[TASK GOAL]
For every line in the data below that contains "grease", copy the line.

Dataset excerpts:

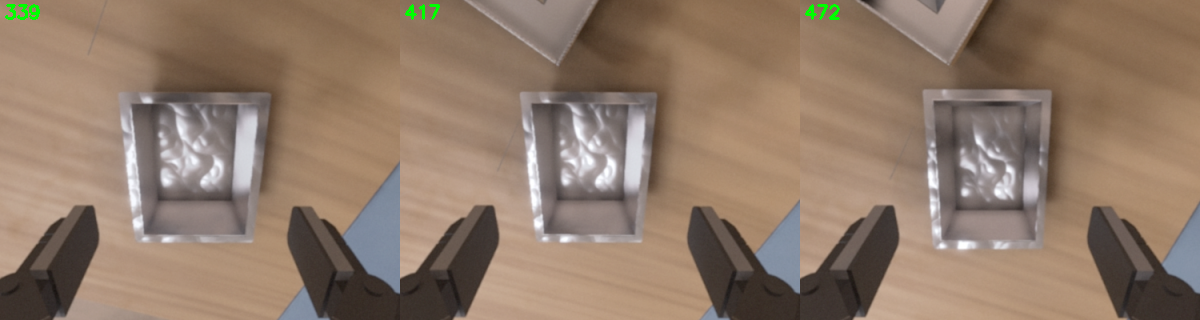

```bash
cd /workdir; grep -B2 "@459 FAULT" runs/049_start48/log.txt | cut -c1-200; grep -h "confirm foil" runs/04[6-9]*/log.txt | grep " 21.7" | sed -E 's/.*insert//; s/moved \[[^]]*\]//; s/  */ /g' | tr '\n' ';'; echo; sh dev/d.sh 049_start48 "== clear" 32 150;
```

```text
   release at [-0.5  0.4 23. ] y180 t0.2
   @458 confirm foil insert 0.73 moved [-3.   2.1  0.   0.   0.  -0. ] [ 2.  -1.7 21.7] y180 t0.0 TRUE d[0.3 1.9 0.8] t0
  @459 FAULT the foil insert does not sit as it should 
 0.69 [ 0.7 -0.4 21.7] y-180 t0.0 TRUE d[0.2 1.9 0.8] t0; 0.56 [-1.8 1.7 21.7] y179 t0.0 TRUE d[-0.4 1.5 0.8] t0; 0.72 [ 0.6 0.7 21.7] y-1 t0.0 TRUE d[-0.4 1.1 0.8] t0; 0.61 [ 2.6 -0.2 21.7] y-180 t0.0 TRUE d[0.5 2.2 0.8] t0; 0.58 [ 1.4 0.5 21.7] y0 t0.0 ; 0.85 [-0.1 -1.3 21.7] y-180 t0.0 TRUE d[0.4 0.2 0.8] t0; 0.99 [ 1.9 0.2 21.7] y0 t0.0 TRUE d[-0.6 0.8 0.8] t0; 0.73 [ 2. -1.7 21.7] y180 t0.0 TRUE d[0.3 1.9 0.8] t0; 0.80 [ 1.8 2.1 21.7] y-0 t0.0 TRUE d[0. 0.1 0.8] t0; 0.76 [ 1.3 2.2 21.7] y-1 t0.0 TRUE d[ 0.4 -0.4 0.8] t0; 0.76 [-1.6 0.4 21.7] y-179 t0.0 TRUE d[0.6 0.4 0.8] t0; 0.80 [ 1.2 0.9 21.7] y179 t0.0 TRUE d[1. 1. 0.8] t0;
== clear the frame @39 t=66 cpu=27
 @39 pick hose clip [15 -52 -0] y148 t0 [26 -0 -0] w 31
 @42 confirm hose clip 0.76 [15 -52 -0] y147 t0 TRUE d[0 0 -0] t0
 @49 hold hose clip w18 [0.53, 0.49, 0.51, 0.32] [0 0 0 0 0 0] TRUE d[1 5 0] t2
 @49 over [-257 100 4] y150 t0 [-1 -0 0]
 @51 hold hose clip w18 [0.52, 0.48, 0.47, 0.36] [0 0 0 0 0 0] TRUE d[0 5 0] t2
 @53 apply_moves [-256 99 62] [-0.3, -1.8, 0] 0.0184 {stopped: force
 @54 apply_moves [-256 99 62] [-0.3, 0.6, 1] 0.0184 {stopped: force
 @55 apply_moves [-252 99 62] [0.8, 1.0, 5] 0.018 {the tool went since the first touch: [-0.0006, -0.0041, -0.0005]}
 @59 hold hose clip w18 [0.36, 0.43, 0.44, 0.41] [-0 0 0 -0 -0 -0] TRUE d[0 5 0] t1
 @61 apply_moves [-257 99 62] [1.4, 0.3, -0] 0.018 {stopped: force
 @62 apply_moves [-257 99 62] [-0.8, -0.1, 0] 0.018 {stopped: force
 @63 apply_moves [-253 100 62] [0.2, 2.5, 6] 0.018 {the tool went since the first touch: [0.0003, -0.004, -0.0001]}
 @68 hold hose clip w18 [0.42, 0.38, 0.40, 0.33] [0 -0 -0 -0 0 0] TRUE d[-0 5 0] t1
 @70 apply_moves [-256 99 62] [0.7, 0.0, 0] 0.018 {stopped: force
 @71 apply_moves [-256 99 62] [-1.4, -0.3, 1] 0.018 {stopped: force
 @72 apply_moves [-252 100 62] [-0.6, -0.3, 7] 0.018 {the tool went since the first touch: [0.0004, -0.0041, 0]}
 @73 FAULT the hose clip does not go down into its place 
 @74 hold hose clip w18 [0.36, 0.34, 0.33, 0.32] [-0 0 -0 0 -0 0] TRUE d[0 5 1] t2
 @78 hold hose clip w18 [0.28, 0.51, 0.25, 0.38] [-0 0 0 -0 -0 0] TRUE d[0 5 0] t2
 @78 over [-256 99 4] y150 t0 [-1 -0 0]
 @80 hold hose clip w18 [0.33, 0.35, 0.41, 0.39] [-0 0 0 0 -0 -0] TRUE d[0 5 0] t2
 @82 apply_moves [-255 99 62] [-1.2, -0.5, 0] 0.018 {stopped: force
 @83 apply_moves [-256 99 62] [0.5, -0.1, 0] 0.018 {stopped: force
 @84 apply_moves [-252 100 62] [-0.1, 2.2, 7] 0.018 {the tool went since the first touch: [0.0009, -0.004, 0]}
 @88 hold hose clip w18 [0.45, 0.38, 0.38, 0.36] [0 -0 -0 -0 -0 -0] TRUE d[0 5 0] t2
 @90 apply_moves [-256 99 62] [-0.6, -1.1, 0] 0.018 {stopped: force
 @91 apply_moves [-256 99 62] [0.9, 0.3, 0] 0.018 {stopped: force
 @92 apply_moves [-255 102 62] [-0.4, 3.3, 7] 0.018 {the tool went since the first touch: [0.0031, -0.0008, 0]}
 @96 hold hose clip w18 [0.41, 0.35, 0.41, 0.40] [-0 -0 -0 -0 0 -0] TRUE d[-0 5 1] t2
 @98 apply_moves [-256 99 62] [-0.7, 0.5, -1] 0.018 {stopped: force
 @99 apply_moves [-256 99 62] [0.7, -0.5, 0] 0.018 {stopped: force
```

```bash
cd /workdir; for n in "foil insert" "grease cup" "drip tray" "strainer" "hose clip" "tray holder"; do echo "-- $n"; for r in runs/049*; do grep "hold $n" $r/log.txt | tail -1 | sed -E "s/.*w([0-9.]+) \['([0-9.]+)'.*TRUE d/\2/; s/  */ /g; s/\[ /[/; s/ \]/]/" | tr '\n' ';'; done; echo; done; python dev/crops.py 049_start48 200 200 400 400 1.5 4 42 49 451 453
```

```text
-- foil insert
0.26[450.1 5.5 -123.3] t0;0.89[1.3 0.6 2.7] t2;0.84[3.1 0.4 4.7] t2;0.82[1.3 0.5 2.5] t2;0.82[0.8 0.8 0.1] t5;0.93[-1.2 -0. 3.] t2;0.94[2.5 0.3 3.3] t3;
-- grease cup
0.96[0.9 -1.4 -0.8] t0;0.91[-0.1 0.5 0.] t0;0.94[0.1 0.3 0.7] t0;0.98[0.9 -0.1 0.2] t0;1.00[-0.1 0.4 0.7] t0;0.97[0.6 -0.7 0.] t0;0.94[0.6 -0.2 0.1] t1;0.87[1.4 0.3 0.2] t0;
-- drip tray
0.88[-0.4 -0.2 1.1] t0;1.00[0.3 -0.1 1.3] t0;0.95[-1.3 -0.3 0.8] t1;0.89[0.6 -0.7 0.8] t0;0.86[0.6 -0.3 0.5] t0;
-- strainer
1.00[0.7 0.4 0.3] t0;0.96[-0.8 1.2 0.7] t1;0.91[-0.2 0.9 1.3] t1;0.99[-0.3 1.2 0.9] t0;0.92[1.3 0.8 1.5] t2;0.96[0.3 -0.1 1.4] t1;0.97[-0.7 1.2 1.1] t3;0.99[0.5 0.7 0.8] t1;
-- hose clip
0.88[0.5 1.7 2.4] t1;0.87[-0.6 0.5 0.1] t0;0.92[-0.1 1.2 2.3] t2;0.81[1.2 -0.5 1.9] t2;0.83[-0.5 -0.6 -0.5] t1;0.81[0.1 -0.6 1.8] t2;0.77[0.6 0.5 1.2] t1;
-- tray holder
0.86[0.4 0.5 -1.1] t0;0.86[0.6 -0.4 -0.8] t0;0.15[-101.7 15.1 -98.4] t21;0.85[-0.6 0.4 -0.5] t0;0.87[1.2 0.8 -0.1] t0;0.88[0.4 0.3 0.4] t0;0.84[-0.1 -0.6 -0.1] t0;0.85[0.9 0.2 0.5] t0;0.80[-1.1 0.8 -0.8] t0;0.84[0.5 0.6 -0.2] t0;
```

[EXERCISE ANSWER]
cd /workdir; for n in "foil insert" "grease cup" "drip tray" "strainer" "hose clip" "tray holder"; do echo "-- $n"; for r in runs/049*; do grep "hold $n" $r/log.txt | tail -1 | sed -E "s/.*w([0-9.]+) \['([0-9.]+)'.*TRUE d/\2/; s/  */ /g; s/\[ /[/; s/ \]/]/" | tr '\n' ';'; done; echo; done; python dev/crops.py 049_start48 200 200 400 400 1.5 4 42 49 451 453
-- grease cup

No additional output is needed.